Abstract

Galaxy counts and recent measurements of the luminosity density in the near-infrared (NIR) have indicated the possibility that the local universe may be under-dense on scales of several hundred megaparsecs. The presence of a large-scale under-density in the local universe could introduce significant biases into the interpretation of cosmological observables, and, in particular, into the inferred effects of dark energy on the expansion rate. Here we measure the K-band luminosity density as a function of redshift to test for such a local under-density. In this effort, we combine photometry from UKIDSS and 2MASS with redshifts from the SDSS, 2DFGRS, 6DFGRS, 2MR, and GAMA surveys. We find that the overall shape of the z=0 rest-frame K-band luminosity function (M* = -22.15 +/- 0.04 and alpha = -1.02 +/- 0.03) appears to be relatively constant as a function of environment and redshift out to z ~0.2. We find a local (z < 0.07) luminosity density that is in good agreement with previous studies.
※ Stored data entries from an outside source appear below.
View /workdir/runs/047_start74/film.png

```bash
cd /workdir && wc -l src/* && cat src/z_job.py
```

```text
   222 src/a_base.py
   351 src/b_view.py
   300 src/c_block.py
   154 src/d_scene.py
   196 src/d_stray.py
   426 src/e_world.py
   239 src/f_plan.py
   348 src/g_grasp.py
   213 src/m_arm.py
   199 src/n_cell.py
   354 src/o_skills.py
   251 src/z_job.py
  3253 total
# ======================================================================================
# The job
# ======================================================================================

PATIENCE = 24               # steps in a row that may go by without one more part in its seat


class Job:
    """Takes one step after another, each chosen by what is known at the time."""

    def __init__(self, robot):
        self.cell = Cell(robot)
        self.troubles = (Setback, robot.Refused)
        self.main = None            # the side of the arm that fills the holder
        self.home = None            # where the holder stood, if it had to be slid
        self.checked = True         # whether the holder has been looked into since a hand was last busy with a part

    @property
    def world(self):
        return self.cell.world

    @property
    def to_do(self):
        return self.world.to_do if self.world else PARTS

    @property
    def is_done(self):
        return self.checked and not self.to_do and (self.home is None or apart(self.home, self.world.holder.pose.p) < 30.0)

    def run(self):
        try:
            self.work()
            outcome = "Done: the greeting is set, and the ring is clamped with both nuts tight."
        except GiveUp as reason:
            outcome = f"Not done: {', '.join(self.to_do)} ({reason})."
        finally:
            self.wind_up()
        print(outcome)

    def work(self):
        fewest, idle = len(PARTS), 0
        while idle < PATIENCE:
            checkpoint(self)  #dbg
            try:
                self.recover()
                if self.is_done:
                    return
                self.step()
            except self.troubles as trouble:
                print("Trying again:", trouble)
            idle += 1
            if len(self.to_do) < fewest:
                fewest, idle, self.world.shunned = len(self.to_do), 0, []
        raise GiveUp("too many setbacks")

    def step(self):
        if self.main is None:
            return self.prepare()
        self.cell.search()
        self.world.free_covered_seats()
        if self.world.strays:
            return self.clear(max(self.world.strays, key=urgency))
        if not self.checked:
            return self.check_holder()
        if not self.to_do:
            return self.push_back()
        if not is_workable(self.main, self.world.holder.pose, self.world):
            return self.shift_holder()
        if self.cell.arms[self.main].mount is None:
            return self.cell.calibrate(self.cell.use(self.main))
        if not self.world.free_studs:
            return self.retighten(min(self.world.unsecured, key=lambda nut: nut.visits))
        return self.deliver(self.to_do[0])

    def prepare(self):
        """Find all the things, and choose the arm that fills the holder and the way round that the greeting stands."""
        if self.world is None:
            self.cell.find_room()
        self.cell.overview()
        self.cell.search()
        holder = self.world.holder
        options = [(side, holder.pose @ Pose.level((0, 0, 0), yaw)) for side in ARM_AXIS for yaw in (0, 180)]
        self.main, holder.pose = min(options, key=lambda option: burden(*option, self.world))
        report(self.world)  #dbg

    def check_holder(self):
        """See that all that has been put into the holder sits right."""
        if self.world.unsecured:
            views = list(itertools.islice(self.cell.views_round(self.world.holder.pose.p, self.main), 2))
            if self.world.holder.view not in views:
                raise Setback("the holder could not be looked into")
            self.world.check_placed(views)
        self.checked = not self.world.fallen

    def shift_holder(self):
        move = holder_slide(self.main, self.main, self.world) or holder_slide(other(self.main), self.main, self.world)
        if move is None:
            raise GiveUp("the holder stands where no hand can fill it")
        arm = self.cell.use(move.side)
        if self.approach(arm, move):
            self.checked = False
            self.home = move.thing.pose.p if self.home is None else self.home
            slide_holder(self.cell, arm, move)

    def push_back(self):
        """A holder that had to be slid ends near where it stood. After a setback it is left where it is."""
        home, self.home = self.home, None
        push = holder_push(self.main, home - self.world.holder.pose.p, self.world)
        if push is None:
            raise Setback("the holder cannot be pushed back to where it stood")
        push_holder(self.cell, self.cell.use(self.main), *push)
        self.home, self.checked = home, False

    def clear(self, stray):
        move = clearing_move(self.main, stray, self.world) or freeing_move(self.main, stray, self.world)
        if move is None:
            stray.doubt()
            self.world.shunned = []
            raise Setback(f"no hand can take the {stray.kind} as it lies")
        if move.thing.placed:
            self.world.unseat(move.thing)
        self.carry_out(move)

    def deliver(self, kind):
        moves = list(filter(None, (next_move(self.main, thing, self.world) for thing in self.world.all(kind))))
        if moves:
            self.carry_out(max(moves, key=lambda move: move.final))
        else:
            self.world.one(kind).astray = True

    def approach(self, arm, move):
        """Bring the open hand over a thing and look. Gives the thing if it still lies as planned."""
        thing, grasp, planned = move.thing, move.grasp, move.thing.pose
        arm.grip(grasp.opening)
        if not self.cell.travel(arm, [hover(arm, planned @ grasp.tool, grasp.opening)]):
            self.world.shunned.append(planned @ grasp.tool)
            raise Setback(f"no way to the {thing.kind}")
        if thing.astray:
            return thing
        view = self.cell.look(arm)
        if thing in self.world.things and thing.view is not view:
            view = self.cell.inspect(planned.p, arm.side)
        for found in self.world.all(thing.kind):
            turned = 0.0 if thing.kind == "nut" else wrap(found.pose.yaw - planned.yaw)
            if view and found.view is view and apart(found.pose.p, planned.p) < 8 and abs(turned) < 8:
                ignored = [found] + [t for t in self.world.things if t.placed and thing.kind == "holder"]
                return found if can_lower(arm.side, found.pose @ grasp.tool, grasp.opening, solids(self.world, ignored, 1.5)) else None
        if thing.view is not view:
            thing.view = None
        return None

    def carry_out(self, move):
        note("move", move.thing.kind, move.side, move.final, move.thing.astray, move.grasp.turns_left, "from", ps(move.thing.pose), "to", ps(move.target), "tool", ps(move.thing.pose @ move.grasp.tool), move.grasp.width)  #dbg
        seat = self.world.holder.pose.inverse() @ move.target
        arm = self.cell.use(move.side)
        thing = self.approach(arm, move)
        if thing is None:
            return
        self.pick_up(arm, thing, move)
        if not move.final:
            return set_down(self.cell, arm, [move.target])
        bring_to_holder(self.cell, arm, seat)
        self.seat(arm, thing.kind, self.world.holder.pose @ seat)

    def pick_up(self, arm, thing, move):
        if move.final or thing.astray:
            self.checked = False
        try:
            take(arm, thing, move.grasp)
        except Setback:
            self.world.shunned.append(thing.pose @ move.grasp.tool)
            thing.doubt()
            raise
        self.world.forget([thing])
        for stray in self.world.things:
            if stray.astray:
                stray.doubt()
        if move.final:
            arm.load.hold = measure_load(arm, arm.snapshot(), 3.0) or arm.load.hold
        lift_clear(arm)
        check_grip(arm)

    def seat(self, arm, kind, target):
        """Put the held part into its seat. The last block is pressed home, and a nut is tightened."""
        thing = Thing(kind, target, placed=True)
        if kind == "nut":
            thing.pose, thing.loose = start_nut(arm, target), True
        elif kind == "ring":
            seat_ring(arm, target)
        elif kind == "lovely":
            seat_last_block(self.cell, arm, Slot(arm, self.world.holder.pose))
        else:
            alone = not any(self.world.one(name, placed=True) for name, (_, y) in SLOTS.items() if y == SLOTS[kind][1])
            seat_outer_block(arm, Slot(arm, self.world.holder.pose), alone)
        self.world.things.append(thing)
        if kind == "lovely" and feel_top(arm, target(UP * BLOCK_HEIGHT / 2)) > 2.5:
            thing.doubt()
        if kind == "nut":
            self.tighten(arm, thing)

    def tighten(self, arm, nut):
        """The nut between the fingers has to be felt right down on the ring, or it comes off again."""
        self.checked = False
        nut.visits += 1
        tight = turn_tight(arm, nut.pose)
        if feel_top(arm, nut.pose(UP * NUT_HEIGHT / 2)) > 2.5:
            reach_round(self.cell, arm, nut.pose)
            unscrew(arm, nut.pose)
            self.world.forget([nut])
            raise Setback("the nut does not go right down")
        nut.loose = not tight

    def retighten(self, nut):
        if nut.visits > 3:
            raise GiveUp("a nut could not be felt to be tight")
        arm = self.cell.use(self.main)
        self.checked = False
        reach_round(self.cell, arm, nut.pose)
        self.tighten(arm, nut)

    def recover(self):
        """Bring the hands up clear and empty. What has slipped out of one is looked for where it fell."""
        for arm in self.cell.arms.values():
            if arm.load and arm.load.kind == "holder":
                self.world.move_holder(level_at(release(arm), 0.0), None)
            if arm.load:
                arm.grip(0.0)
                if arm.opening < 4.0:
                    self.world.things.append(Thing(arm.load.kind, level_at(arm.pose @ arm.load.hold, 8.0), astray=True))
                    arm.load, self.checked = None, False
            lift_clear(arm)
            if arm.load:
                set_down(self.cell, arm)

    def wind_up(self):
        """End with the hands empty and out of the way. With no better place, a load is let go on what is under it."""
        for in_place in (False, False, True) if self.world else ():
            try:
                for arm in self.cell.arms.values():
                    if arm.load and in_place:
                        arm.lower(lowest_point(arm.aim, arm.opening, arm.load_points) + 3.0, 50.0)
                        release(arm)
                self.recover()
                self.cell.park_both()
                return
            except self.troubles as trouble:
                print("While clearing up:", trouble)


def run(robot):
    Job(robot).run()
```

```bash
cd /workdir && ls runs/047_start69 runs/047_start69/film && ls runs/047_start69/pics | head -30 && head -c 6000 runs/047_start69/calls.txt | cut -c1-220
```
Beyond z ~ 0.07 we detect a rising luminosity density that reaches a value ~1.5 times higher than that measured locally at z>0.1. This suggests that the stellar mass density as a function of redshift follows a similar trend. Assuming that luminous matter traces the underlying dark matter distribution, this implies that the local mass density of the universe may be lower than the global value on a scale and amplitude sufficient to introduce significant biases into the determination of basic cosmological observables, such as the expansion rate. An under-density of roughly this scale and amplitude would be sufficient to resolve the apparent tension between direct measurements of the Hubble constant and those inferred by Planck.